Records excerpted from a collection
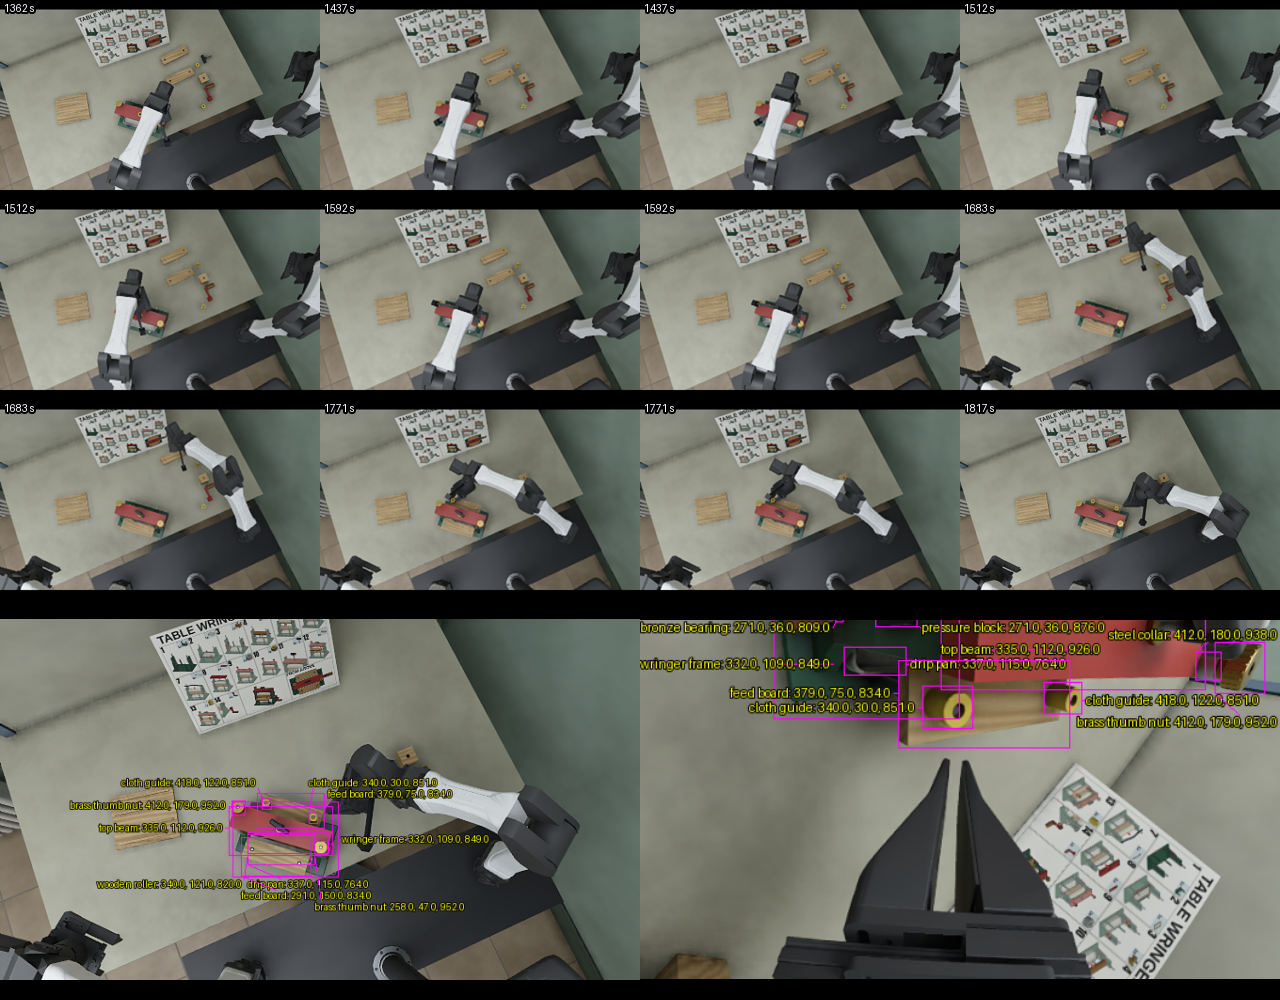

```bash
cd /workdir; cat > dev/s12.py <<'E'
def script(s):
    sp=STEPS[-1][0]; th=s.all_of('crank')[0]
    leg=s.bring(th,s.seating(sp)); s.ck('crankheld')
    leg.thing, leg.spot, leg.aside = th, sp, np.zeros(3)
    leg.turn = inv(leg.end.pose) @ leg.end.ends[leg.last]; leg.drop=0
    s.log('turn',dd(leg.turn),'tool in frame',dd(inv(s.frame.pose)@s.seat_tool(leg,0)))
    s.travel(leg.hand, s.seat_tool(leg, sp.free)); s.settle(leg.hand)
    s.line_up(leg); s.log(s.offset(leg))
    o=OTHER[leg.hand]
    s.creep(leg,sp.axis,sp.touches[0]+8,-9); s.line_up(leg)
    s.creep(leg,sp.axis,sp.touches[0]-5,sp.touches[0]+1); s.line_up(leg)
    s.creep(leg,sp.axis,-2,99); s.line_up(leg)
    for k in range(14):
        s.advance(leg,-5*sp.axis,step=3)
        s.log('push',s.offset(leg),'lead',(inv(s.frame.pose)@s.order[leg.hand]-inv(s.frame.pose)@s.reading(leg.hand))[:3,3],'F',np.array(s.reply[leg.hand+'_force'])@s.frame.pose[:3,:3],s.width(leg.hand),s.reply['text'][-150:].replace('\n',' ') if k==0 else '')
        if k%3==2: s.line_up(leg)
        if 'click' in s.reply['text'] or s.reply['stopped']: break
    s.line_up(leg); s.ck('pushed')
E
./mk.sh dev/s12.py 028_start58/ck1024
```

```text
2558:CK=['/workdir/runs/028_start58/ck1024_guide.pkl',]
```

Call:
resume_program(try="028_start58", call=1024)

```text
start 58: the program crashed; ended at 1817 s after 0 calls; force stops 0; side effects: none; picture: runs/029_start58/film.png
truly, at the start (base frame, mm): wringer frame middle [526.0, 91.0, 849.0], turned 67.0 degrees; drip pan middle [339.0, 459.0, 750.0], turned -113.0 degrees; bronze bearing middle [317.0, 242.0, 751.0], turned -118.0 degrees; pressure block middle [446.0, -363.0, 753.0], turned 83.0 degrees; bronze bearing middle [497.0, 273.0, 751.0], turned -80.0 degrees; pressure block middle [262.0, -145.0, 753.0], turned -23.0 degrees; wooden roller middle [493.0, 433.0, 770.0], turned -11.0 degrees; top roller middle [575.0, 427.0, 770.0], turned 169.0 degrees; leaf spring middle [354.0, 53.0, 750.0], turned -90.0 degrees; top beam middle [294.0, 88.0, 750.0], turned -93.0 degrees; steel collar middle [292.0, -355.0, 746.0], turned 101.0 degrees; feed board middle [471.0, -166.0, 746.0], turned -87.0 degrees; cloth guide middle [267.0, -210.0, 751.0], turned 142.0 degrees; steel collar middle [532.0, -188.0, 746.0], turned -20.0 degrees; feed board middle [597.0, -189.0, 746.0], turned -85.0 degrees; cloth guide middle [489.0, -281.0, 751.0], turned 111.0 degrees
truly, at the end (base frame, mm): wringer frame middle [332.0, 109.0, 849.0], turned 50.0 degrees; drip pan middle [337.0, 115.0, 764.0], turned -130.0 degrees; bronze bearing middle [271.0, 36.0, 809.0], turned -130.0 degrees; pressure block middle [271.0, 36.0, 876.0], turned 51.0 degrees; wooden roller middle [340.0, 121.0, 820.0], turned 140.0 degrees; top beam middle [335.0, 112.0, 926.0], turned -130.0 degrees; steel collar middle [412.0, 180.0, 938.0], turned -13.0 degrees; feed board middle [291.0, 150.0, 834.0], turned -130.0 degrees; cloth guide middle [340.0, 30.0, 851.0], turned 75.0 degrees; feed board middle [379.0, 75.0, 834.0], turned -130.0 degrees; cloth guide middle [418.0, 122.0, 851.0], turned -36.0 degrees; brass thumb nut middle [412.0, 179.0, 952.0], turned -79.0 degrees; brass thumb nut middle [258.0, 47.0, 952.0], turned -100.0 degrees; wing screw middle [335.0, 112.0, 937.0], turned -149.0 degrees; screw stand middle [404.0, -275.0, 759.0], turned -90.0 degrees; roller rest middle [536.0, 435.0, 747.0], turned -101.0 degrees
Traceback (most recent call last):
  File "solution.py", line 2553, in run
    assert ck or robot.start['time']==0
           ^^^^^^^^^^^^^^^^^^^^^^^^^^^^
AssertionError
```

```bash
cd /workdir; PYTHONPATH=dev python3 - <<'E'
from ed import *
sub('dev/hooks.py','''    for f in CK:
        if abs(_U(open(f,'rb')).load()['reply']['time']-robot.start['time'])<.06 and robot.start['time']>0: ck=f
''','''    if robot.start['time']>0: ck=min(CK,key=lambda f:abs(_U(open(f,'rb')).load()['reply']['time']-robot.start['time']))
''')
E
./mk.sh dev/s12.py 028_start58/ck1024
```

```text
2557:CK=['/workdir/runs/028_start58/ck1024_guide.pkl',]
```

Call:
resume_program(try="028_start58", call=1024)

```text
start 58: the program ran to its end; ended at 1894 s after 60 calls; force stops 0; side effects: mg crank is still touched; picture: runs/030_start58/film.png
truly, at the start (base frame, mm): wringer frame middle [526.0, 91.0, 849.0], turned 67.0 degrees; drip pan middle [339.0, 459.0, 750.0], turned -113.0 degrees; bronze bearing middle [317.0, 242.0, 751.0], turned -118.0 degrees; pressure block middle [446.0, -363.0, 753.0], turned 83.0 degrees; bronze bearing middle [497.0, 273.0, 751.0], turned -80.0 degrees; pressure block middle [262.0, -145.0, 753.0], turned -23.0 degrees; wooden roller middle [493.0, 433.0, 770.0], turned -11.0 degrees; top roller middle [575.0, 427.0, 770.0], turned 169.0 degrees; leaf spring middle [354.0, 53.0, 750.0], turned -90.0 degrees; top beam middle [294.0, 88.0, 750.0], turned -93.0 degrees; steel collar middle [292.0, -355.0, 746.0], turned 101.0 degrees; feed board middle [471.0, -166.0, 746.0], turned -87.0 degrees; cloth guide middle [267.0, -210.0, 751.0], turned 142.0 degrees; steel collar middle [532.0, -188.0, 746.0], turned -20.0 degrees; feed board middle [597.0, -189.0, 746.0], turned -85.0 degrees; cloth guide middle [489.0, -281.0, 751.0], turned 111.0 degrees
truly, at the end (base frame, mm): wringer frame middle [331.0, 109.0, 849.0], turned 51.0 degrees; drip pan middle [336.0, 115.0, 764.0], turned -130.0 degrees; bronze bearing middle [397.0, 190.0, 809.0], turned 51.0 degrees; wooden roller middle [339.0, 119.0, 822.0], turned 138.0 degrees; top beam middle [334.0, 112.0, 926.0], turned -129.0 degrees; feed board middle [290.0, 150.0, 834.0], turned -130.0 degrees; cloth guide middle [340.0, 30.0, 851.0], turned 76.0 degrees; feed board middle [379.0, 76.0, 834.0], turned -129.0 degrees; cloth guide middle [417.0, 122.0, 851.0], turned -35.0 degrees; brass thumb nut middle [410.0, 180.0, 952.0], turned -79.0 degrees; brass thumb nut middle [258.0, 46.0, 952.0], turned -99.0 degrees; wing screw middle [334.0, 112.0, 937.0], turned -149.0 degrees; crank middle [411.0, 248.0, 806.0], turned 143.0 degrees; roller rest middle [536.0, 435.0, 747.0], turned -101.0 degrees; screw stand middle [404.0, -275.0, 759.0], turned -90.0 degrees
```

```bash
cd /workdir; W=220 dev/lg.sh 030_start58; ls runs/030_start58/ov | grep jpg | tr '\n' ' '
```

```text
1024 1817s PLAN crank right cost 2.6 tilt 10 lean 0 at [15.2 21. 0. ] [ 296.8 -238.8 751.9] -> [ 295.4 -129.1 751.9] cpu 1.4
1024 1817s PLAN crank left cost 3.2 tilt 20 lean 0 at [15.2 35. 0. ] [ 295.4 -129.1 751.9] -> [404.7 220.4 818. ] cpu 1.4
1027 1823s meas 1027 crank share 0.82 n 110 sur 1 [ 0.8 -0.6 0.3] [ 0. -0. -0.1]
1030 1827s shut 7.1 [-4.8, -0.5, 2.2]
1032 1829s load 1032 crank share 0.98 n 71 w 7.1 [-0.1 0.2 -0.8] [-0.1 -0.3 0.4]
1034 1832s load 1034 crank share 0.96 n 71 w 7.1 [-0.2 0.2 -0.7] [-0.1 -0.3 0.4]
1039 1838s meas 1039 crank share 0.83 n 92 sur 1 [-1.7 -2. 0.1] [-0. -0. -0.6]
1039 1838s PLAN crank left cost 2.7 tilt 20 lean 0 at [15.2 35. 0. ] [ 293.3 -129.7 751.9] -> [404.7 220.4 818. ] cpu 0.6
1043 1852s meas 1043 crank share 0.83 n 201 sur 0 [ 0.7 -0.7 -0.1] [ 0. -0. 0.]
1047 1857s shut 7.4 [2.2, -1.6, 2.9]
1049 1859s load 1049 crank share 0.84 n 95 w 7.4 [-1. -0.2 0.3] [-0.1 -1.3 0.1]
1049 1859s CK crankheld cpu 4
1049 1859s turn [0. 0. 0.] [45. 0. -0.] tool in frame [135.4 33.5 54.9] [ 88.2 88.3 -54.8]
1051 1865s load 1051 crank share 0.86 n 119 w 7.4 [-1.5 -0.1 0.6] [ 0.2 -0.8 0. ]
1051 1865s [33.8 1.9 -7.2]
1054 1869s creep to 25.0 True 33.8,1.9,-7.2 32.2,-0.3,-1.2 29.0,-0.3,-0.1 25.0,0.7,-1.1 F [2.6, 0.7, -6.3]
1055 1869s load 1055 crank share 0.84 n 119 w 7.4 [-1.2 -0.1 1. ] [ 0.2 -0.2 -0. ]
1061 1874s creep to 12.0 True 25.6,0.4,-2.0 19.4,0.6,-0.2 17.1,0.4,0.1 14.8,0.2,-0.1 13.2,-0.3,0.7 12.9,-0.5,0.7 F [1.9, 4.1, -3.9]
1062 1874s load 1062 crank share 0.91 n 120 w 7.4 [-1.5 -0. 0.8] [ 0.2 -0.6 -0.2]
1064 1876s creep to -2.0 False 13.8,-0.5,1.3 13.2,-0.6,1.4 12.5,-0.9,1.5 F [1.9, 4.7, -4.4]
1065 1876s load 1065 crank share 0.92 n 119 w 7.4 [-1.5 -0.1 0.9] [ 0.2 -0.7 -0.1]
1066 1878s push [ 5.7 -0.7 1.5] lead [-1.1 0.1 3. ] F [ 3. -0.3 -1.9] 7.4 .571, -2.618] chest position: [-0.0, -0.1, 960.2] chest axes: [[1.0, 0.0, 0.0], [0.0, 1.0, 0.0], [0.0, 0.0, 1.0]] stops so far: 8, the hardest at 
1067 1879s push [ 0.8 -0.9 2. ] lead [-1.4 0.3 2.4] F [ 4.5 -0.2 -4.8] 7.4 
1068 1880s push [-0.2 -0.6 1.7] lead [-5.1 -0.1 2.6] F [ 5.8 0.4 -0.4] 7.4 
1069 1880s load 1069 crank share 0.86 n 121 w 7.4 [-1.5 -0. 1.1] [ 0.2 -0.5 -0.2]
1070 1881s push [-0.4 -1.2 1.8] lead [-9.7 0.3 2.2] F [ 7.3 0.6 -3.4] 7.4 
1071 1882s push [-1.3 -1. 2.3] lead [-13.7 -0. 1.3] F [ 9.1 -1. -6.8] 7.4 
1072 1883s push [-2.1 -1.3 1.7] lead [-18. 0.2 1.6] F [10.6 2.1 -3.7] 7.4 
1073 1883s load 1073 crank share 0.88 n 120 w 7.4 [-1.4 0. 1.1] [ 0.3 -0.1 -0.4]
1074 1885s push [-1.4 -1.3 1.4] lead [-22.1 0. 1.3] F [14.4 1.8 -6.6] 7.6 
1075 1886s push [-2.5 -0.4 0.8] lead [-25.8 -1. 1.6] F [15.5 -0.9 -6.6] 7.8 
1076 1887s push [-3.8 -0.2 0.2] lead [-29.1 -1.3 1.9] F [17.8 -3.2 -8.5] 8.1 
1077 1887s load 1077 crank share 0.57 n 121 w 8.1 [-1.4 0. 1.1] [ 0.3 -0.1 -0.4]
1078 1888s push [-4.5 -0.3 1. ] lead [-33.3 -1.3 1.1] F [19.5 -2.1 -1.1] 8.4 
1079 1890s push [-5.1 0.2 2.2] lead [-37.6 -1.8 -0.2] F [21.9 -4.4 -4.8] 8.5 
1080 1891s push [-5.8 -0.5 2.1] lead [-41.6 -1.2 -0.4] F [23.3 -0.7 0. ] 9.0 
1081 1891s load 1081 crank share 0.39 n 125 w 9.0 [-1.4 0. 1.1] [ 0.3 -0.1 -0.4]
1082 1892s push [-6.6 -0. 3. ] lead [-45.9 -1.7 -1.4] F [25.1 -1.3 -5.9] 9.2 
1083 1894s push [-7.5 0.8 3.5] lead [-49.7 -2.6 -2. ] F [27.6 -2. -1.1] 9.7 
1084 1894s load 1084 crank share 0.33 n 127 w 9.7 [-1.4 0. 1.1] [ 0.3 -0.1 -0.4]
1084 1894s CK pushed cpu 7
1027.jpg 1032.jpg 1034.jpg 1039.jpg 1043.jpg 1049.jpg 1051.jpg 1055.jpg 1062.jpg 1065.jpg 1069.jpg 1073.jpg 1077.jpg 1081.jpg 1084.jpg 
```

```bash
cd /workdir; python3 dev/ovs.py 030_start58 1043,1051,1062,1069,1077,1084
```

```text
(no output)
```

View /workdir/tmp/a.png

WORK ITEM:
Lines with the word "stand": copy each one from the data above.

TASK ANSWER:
truly, at the end (base frame, mm): wringer frame middle [332.0, 109.0, 849.0], turned 50.0 degrees; drip pan middle [337.0, 115.0, 764.0], turned -130.0 degrees; bronze bearing middle [271.0, 36.0, 809.0], turned -130.0 degrees; pressure block middle [271.0, 36.0, 876.0], turned 51.0 degrees; wooden roller middle [340.0, 121.0, 820.0], turned 140.0 degrees; top beam middle [335.0, 112.0, 926.0], turned -130.0 degrees; steel collar middle [412.0, 180.0, 938.0], turned -13.0 degrees; feed board middle [291.0, 150.0, 834.0], turned -130.0 degrees; cloth guide middle [340.0, 30.0, 851.0], turned 75.0 degrees; feed board middle [379.0, 75.0, 834.0], turned -130.0 degrees; cloth guide middle [418.0, 122.0, 851.0], turned -36.0 degrees; brass thumb nut middle [412.0, 179.0, 952.0], turned -79.0 degrees; brass thumb nut middle [258.0, 47.0, 952.0], turned -100.0 degrees; wing screw middle [335.0, 112.0, 937.0], turned -149.0 degrees; screw stand middle [404.0, -275.0, 759.0], turned -90.0 degrees; roller rest middle [536.0, 435.0, 747.0], turned -101.0 degrees
truly, at the end (base frame, mm): wringer frame middle [331.0, 109.0, 849.0], turned 51.0 degrees; drip pan middle [336.0, 115.0, 764.0], turned -130.0 degrees; bronze bearing middle [397.0, 190.0, 809.0], turned 51.0 degrees; wooden roller middle [339.0, 119.0, 822.0], turned 138.0 degrees; top beam middle [334.0, 112.0, 926.0], turned -129.0 degrees; feed board middle [290.0, 150.0, 834.0], turned -130.0 degrees; cloth guide middle [340.0, 30.0, 851.0], turned 76.0 degrees; feed board middle [379.0, 76.0, 834.0], turned -129.0 degrees; cloth guide middle [417.0, 122.0, 851.0], turned -35.0 degrees; brass thumb nut middle [410.0, 180.0, 952.0], turned -79.0 degrees; brass thumb nut middle [258.0, 46.0, 952.0], turned -99.0 degrees; wing screw middle [334.0, 112.0, 937.0], turned -149.0 degrees; crank middle [411.0, 248.0, 806.0], turned 143.0 degrees; roller rest middle [536.0, 435.0, 747.0], turned -101.0 degrees; screw stand middle [404.0, -275.0, 759.0], turned -90.0 degrees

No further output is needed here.